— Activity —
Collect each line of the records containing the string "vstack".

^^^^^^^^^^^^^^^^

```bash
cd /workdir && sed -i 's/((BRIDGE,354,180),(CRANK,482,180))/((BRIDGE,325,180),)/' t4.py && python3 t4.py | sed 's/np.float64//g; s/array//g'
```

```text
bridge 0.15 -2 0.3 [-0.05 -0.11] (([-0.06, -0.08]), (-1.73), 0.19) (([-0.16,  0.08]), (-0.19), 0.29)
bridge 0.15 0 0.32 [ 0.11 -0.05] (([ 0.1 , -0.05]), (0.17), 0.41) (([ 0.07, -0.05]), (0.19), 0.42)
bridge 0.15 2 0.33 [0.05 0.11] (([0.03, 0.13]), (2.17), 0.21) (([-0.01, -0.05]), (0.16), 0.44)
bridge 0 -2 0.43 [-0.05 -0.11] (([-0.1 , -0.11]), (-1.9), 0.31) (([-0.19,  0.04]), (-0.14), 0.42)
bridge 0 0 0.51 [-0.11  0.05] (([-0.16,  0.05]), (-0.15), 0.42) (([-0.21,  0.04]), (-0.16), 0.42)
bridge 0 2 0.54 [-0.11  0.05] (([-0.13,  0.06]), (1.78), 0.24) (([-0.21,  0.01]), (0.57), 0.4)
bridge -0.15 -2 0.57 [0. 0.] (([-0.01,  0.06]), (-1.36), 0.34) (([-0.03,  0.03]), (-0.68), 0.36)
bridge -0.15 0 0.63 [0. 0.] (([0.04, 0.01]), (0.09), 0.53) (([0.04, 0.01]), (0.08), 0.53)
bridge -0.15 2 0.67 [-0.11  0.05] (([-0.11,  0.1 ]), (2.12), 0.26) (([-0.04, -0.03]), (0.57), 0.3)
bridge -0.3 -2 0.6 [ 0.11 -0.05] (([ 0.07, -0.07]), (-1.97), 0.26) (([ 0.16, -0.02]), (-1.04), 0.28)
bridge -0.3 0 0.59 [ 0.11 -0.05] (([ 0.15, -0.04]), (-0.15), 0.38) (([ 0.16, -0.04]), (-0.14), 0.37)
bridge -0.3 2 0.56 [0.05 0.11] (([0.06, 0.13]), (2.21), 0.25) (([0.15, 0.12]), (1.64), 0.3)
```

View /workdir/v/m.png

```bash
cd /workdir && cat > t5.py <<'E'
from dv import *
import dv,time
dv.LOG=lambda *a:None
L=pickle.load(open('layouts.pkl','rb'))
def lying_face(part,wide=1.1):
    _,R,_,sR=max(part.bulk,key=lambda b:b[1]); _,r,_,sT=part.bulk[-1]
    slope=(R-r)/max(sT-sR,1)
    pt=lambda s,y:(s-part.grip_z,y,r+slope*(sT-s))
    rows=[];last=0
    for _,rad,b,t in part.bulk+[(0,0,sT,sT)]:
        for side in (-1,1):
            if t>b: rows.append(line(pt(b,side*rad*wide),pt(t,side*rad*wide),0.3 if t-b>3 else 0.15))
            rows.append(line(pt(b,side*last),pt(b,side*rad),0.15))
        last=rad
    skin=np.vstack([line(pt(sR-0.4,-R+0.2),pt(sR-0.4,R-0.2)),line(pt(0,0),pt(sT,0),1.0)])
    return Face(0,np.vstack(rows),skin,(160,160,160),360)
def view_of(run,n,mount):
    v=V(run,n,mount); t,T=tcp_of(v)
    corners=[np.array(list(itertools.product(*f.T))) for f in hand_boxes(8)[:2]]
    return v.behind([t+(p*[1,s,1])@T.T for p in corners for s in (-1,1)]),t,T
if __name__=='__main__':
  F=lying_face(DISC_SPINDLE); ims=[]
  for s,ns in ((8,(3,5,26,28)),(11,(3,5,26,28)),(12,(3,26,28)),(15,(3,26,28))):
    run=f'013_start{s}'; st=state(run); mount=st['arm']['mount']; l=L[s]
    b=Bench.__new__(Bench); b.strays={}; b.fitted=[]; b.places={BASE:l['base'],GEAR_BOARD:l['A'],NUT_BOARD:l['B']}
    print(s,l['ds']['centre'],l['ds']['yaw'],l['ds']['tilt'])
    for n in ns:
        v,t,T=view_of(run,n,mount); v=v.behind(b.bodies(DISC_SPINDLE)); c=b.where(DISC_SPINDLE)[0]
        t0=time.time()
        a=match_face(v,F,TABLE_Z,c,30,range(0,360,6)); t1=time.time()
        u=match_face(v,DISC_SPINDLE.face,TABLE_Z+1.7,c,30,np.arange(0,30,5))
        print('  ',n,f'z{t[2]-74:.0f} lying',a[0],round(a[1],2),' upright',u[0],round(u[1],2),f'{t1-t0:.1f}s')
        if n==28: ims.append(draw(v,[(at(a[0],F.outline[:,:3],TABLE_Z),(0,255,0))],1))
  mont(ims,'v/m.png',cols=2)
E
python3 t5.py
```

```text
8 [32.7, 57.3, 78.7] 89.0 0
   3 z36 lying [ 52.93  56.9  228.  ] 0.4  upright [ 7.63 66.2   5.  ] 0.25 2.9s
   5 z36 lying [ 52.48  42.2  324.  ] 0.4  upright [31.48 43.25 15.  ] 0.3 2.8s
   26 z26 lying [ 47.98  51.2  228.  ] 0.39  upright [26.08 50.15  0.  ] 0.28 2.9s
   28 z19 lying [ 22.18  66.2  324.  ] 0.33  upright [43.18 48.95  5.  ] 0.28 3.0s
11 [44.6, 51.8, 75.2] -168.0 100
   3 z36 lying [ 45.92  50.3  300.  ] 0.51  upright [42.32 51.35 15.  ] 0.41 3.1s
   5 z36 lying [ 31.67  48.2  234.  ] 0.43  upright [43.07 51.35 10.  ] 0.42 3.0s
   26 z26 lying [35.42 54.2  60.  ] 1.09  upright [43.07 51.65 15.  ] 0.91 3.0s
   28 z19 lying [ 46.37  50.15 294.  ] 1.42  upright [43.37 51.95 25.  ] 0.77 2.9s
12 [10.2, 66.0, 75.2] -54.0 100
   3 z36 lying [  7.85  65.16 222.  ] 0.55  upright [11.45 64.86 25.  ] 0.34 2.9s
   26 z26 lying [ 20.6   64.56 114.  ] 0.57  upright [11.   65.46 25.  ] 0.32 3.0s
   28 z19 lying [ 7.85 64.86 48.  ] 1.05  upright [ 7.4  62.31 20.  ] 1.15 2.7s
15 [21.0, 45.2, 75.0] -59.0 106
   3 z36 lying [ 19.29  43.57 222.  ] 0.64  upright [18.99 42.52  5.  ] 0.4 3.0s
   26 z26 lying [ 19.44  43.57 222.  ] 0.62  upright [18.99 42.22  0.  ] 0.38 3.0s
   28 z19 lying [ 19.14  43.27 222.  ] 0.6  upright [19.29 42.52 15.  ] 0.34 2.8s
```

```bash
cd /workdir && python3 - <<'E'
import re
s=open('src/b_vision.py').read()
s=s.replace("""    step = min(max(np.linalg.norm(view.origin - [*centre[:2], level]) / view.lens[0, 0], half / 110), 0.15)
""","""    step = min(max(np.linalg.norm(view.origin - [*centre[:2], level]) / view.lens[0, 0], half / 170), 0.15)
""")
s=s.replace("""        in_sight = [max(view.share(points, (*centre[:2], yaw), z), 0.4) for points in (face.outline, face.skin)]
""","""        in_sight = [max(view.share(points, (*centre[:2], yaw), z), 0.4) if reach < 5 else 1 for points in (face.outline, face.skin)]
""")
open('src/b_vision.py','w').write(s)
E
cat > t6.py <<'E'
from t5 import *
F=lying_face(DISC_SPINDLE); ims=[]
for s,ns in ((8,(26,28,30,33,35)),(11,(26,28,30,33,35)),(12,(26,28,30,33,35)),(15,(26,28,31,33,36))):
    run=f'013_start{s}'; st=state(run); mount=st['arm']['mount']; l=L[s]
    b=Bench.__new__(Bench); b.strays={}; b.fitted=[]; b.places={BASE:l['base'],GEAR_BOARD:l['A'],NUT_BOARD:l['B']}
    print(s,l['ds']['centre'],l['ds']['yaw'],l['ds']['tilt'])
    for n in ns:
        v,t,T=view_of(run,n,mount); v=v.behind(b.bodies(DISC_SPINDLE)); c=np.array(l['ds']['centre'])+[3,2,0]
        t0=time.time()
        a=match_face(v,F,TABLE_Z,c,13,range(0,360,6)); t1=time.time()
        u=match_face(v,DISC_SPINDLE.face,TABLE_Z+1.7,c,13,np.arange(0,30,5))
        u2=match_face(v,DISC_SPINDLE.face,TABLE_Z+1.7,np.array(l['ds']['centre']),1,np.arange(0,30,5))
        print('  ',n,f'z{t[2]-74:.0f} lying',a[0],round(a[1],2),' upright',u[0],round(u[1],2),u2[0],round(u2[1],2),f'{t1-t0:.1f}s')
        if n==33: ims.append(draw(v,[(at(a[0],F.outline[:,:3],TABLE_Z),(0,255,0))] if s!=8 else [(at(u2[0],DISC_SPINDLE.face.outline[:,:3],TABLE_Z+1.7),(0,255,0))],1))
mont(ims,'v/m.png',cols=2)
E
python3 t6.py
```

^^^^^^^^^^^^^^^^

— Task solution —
    skin=np.vstack([line(pt(sR-0.4,-R+0.2),pt(sR-0.4,R-0.2)),line(pt(0,0),pt(sT,0),1.0)])
    return Face(0,np.vstack(rows),skin,(160,160,160),360)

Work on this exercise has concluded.